Binderama60for60

A Life So Far

Get ready for some glorious over-sharing, from childhood adventures to career triumphs and tribulations, life’s hard knocks and the wisdom gained, awesome people and tales of joy. I invite you to join me as I turn a big fat calendar page on life.

March 13, 2025 – March 12, 2026

41/60 HBD Matt

I’ve known Matt Palmer for 40 years. He hates when I share the story of how we met. I respect that. And since we’re such good friends, I will save that story for the third or fourth paragraph of this post.

This ongoing 60|60 project features 60 essays about things that are relevant to me, that have been important to my life and in my world. Just a precious few of the posts are about specific people, for whom I can dedicate 1000 or more words. Matt is one of them.

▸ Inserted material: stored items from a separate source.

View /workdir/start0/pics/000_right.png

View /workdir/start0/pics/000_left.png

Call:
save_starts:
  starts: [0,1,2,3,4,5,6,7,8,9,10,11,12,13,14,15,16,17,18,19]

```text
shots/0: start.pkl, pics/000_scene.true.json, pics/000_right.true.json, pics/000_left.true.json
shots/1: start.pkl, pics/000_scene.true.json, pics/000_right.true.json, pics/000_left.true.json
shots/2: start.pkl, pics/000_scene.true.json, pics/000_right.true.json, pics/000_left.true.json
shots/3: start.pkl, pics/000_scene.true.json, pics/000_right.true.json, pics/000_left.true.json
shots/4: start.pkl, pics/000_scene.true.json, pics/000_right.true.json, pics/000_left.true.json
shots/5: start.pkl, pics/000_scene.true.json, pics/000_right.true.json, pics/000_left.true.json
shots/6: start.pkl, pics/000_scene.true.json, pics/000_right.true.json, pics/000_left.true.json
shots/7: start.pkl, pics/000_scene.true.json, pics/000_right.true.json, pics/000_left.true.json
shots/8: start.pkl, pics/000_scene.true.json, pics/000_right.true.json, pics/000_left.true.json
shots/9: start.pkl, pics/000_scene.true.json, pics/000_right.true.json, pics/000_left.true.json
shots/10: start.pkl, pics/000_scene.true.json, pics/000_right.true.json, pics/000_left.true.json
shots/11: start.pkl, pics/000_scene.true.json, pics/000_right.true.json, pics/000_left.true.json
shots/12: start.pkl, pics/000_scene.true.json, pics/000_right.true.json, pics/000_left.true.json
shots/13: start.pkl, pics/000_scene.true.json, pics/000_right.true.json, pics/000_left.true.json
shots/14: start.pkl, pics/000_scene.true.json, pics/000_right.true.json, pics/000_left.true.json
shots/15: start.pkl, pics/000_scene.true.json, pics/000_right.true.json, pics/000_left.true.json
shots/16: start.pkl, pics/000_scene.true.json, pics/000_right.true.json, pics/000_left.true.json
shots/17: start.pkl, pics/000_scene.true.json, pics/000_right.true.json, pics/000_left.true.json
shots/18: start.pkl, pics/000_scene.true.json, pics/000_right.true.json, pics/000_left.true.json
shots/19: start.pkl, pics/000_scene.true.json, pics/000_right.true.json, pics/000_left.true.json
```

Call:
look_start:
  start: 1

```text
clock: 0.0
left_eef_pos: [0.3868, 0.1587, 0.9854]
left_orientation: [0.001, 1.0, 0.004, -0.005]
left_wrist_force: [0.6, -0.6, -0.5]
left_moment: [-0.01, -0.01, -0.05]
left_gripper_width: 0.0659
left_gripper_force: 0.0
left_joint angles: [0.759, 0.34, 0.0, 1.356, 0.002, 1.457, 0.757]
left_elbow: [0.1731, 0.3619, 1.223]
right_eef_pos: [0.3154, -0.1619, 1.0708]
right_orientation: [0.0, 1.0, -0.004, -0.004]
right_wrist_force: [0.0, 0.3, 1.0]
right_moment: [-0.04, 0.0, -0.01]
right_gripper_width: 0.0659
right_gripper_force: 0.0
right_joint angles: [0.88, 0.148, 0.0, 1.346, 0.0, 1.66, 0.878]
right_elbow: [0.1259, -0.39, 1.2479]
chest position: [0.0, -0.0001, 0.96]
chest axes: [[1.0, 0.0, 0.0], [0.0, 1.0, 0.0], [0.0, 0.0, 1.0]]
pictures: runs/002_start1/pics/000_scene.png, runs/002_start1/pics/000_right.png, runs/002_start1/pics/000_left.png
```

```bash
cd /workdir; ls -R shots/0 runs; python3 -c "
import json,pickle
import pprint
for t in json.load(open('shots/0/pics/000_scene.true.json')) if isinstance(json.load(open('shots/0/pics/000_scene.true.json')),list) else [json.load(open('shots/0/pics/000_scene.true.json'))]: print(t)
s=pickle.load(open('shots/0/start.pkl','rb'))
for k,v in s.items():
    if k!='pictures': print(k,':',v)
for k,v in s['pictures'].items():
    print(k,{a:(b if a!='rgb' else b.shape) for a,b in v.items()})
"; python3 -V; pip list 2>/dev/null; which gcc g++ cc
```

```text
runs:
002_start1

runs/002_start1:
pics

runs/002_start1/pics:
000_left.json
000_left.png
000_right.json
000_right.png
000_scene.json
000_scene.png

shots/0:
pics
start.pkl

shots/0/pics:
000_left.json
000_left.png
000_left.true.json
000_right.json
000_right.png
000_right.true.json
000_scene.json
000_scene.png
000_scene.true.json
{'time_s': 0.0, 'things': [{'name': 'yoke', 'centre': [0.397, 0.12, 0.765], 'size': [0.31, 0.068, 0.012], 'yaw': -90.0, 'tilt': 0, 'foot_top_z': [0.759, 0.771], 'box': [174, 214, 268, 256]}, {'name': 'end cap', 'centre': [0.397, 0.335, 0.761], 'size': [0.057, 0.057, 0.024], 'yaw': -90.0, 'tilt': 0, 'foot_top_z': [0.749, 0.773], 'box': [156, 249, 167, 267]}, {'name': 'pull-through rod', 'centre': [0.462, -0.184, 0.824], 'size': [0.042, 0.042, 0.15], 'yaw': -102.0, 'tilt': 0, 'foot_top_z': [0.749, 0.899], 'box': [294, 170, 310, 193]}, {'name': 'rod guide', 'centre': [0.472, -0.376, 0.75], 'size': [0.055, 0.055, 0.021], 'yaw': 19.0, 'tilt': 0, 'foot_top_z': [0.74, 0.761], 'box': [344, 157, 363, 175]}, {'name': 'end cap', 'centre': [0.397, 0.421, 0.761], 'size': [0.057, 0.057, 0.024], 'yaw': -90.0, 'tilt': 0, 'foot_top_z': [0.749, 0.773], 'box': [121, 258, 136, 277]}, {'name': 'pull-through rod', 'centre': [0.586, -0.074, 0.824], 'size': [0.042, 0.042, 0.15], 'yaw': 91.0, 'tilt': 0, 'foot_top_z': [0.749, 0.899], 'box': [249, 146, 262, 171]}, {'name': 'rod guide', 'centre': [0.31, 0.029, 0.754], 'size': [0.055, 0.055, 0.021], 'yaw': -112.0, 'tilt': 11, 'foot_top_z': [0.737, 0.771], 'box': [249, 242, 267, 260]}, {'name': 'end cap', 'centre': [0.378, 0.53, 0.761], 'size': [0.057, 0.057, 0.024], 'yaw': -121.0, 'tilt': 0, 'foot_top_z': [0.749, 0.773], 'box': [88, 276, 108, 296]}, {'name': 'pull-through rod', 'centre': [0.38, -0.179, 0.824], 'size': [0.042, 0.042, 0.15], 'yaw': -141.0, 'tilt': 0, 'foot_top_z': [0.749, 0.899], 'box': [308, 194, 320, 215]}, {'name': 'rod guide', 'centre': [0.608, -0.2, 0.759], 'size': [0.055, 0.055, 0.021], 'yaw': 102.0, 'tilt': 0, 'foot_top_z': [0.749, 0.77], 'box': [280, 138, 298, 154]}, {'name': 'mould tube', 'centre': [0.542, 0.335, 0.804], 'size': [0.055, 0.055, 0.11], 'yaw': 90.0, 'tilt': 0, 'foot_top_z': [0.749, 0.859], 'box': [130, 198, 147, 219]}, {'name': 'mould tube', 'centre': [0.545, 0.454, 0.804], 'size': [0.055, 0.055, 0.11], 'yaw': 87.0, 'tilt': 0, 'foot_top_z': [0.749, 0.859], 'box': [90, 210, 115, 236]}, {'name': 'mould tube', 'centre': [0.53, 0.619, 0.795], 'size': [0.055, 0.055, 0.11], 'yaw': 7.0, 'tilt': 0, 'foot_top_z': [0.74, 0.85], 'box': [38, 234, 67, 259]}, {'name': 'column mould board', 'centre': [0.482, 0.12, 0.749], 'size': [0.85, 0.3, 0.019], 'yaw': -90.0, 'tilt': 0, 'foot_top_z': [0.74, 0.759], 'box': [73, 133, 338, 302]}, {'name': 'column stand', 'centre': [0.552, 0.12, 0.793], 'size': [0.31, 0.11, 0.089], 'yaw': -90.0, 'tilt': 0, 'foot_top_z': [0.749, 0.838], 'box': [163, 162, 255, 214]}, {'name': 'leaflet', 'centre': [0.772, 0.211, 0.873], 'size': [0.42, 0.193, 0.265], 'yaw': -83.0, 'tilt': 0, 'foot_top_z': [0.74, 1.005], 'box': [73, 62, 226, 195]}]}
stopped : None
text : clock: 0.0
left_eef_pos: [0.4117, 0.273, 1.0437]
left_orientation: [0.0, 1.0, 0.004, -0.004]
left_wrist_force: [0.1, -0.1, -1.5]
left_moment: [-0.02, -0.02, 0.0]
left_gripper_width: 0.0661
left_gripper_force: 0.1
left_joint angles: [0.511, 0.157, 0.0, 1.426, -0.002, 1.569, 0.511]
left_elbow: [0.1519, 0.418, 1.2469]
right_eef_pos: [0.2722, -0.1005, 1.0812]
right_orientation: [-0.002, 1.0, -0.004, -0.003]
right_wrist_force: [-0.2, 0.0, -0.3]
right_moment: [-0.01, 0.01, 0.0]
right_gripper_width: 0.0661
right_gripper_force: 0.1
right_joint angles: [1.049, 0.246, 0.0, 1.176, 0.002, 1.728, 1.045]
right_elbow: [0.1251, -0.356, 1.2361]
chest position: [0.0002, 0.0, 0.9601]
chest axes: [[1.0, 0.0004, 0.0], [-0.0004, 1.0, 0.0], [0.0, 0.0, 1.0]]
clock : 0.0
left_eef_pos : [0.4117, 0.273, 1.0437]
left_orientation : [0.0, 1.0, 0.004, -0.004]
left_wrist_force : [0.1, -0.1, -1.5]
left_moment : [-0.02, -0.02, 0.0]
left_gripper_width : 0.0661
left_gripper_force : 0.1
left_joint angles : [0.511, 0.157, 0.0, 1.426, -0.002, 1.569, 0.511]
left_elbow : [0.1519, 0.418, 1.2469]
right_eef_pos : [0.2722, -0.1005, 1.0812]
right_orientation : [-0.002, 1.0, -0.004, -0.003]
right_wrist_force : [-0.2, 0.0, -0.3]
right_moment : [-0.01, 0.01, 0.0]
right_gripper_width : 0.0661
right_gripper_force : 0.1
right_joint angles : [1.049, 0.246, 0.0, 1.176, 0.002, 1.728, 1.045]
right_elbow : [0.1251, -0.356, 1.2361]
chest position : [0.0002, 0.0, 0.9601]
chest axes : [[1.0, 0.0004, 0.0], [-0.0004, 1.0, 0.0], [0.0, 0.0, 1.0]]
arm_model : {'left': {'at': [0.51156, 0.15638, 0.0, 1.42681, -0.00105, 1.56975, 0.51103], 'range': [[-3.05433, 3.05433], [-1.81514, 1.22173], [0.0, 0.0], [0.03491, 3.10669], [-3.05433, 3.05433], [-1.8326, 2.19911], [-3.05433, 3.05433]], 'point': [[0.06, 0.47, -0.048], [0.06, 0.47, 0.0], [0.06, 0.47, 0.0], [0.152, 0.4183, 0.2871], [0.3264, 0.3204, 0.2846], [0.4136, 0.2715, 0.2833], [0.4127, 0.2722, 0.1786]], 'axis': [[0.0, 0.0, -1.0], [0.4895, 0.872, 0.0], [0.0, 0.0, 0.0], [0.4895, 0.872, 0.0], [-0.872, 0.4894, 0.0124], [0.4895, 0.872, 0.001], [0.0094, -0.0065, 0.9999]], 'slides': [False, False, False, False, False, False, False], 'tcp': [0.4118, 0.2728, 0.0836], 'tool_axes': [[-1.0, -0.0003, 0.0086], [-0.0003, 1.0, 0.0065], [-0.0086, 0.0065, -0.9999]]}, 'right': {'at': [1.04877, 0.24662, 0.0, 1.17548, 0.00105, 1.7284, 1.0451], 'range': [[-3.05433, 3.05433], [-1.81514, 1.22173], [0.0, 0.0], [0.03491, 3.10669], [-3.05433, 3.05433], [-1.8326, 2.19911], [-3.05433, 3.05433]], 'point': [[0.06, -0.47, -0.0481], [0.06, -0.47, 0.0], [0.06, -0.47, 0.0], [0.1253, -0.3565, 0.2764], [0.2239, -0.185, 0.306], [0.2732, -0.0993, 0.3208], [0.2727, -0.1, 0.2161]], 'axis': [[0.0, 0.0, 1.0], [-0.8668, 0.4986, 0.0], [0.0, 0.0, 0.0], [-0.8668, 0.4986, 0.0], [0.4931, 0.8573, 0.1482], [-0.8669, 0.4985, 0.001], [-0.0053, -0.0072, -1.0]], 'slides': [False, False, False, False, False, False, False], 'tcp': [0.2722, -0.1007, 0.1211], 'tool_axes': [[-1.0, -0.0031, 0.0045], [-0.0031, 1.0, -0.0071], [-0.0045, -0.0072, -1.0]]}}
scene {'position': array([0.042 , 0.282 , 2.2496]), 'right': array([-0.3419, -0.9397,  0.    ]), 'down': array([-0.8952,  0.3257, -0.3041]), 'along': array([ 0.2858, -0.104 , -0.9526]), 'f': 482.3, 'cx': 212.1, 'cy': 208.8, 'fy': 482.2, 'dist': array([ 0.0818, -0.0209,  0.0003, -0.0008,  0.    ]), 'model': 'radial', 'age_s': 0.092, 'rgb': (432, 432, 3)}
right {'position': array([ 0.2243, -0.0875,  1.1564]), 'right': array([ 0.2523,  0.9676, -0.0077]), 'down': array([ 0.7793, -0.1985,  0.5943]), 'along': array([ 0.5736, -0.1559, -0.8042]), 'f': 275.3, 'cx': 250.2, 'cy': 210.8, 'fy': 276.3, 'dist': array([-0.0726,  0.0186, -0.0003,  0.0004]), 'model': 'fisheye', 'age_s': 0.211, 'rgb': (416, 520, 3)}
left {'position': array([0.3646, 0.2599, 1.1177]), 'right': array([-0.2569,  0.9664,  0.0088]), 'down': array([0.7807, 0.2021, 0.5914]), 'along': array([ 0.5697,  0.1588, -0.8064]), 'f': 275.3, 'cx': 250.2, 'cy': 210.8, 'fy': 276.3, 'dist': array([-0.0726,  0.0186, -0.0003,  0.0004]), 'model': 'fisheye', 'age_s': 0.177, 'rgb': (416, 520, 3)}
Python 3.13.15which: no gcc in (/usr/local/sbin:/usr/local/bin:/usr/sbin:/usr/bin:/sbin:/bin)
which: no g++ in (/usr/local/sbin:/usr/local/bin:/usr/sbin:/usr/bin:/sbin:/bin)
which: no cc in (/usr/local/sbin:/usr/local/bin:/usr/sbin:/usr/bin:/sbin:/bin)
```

Today is Matt’s 60th birthday. December 7th, “…a day which will live in…” He bristles at that too. So where is he celebrating this milestone? He’s in Japan. Hiroshima. Yeah, I know. I wonder if he’ll score a free beer at the local izakaya.

Anyway, we’ve both lived some lives since we met back in 1986. Off and on for the first few years we were roommates and/or officemates. We worked together, drank together, ate together, road-tripped together, dated together, dieted together. But we never took a steam together.

1990 Credit: Kevin Kolczyniski

He engineered the best surprise party for my 25th birthday. The best. I was in his wedding, a killer destination event. We competed for jobs; I won some, he won others. We’ll cover all that.

Since those days, Matt raised a family, begat three sons, took on a number of jobs, including some at the high-muckety-muck level, and he moved around a lot. Ditto for me, except for the family part and the muckety. We were in sync, geographically, in Orlando, then New York and later Los Angeles. We’ve kept up through the years, though there’ve been periods of radio silence.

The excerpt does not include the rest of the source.